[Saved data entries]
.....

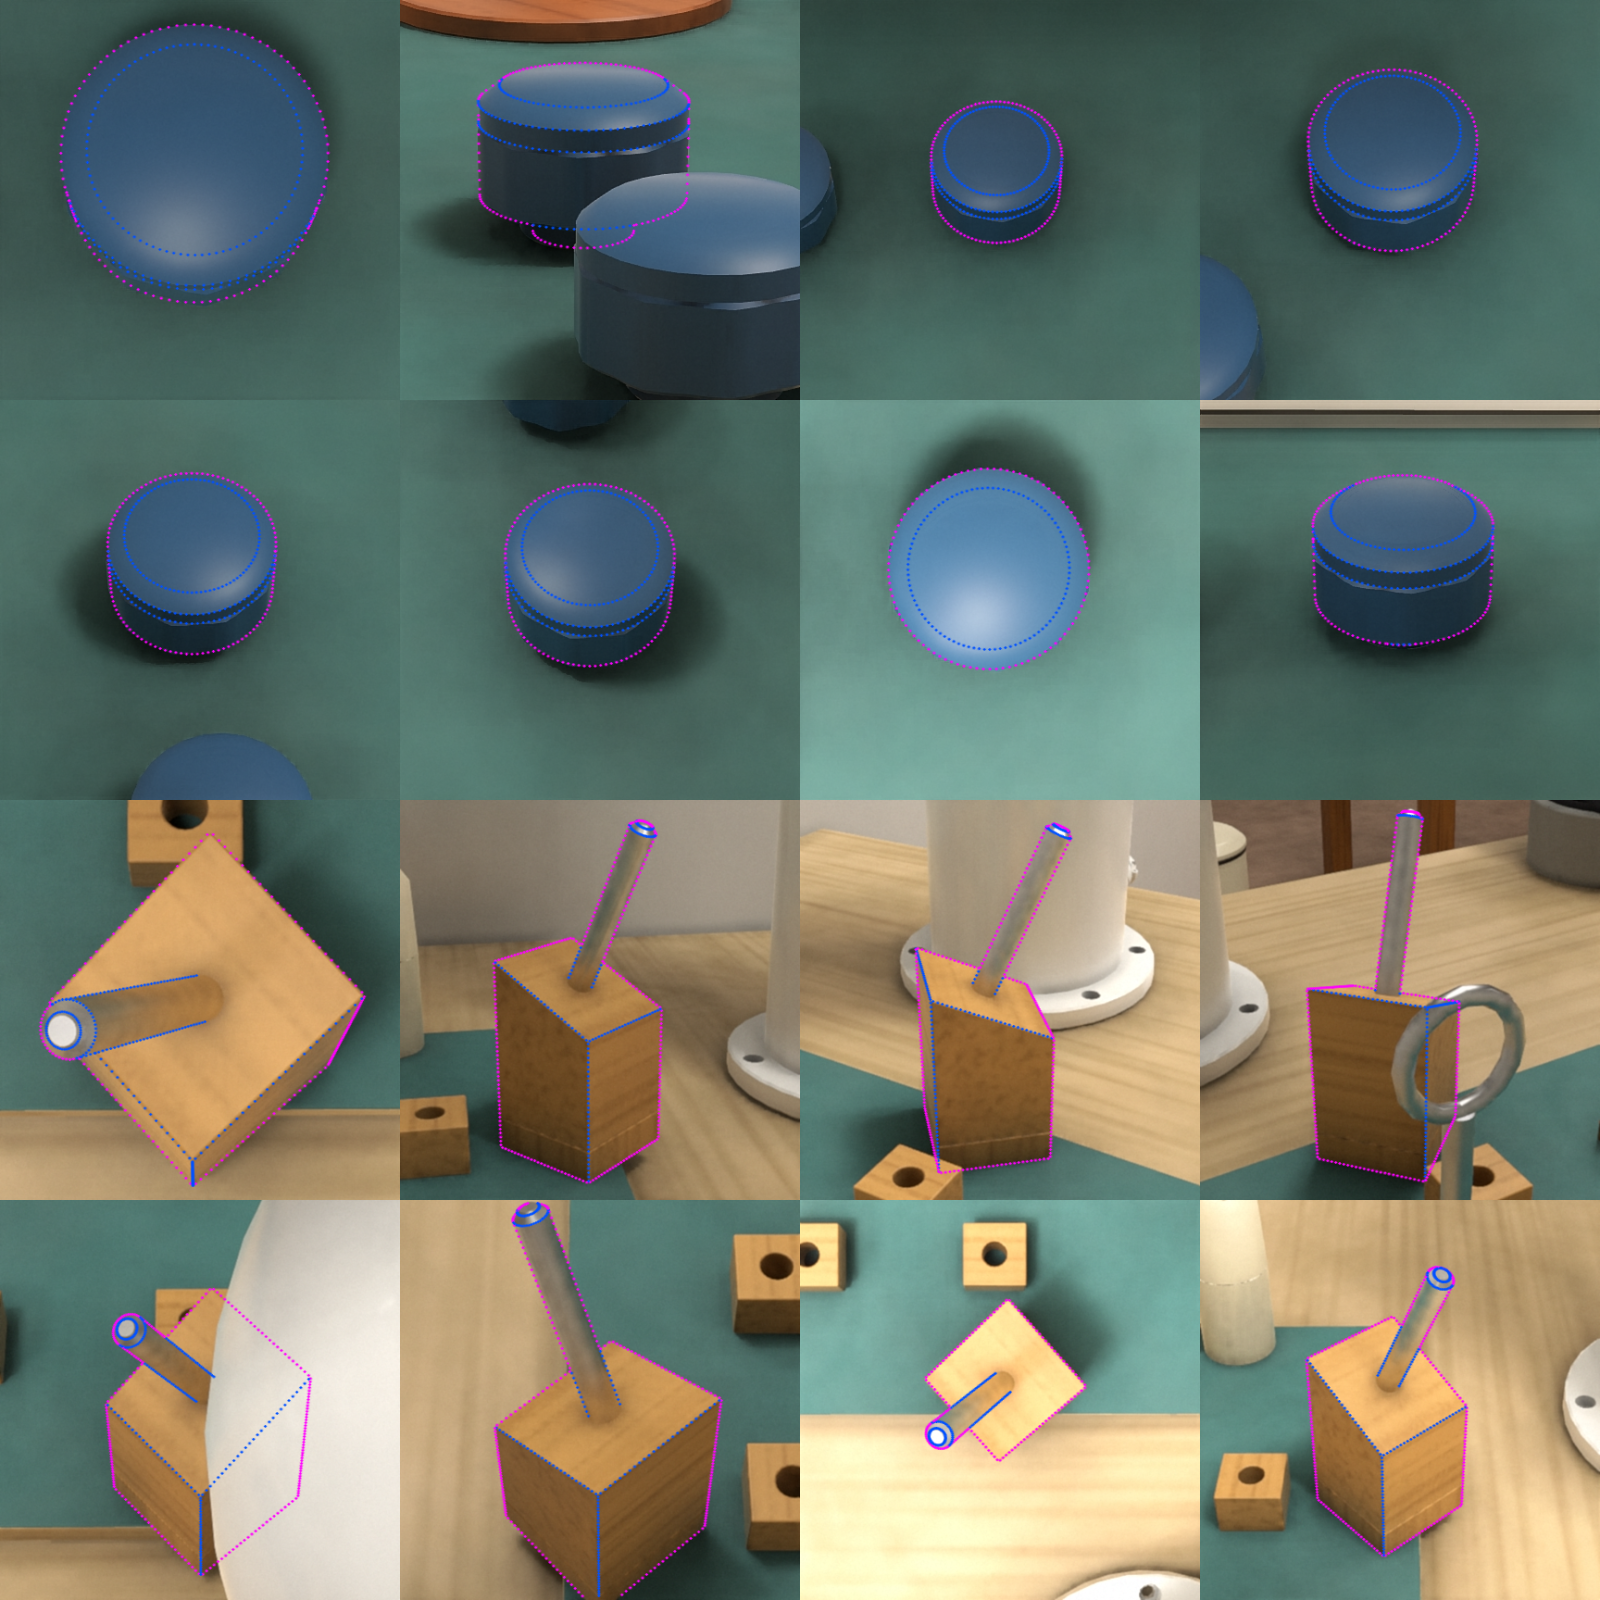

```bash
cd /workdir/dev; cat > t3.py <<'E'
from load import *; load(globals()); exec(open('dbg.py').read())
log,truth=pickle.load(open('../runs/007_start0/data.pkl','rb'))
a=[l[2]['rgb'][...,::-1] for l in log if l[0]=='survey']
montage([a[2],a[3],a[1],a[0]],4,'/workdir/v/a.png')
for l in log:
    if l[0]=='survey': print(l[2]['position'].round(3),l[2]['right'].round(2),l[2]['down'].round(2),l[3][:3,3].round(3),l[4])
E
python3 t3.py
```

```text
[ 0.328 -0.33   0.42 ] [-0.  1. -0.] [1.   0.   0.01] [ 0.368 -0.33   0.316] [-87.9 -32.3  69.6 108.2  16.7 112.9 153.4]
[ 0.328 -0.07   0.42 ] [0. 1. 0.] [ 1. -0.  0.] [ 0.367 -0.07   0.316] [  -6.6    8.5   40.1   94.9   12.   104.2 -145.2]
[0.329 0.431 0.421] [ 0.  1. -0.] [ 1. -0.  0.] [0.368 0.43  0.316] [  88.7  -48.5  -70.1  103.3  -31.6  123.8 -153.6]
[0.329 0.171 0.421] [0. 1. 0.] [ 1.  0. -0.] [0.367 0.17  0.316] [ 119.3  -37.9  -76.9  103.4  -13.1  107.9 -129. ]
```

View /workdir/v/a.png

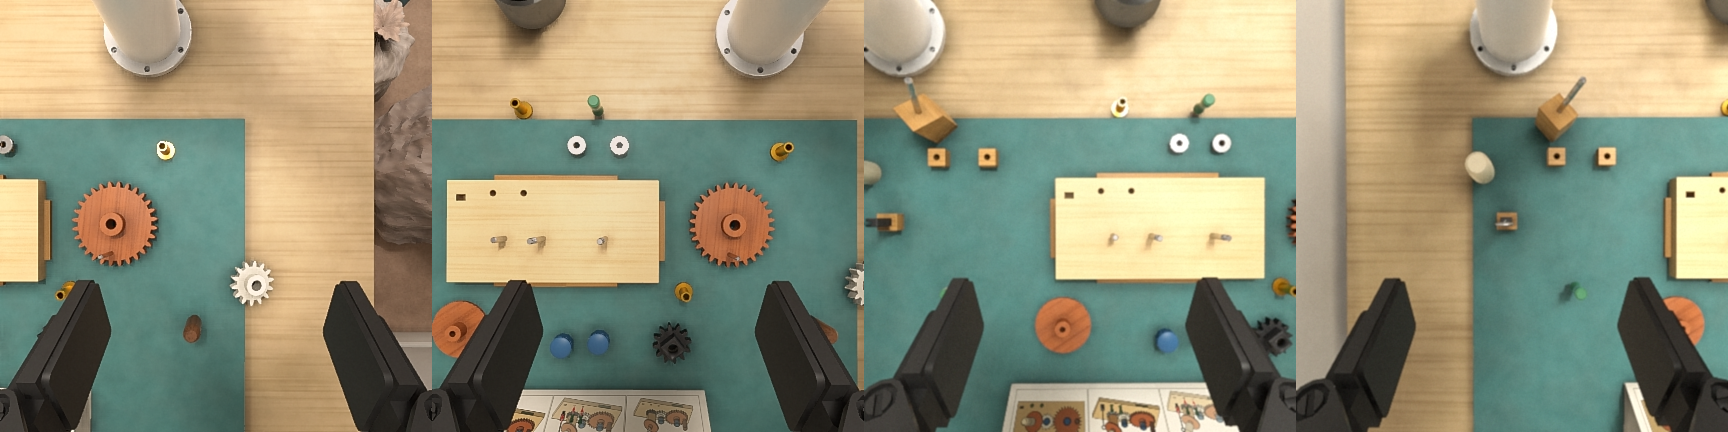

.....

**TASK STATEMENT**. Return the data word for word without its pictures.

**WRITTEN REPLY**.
```bash
cd /workdir/dev; cat > t3.py <<'E'
from load import *; load(globals()); exec(open('dbg.py').read())
log,truth=pickle.load(open('../runs/007_start0/data.pkl','rb'))
a=[l[2]['rgb'][...,::-1] for l in log if l[0]=='survey']
montage([a[2],a[3],a[1],a[0]],4,'/workdir/v/a.png')
for l in log:
    if l[0]=='survey': print(l[2]['position'].round(3),l[2]['right'].round(2),l[2]['down'].round(2),l[3][:3,3].round(3),l[4])
E
python3 t3.py
```

```text
[ 0.328 -0.33   0.42 ] [-0.  1. -0.] [1.   0.   0.01] [ 0.368 -0.33   0.316] [-87.9 -32.3  69.6 108.2  16.7 112.9 153.4]
[ 0.328 -0.07   0.42 ] [0. 1. 0.] [ 1. -0.  0.] [ 0.367 -0.07   0.316] [  -6.6    8.5   40.1   94.9   12.   104.2 -145.2]
[0.329 0.431 0.421] [ 0.  1. -0.] [ 1. -0.  0.] [0.368 0.43  0.316] [  88.7  -48.5  -70.1  103.3  -31.6  123.8 -153.6]
[0.329 0.171 0.421] [0. 1. 0.] [ 1.  0. -0.] [0.367 0.17  0.316] [ 119.3  -37.9  -76.9  103.4  -13.1  107.9 -129. ]
```

View /workdir/v/a.png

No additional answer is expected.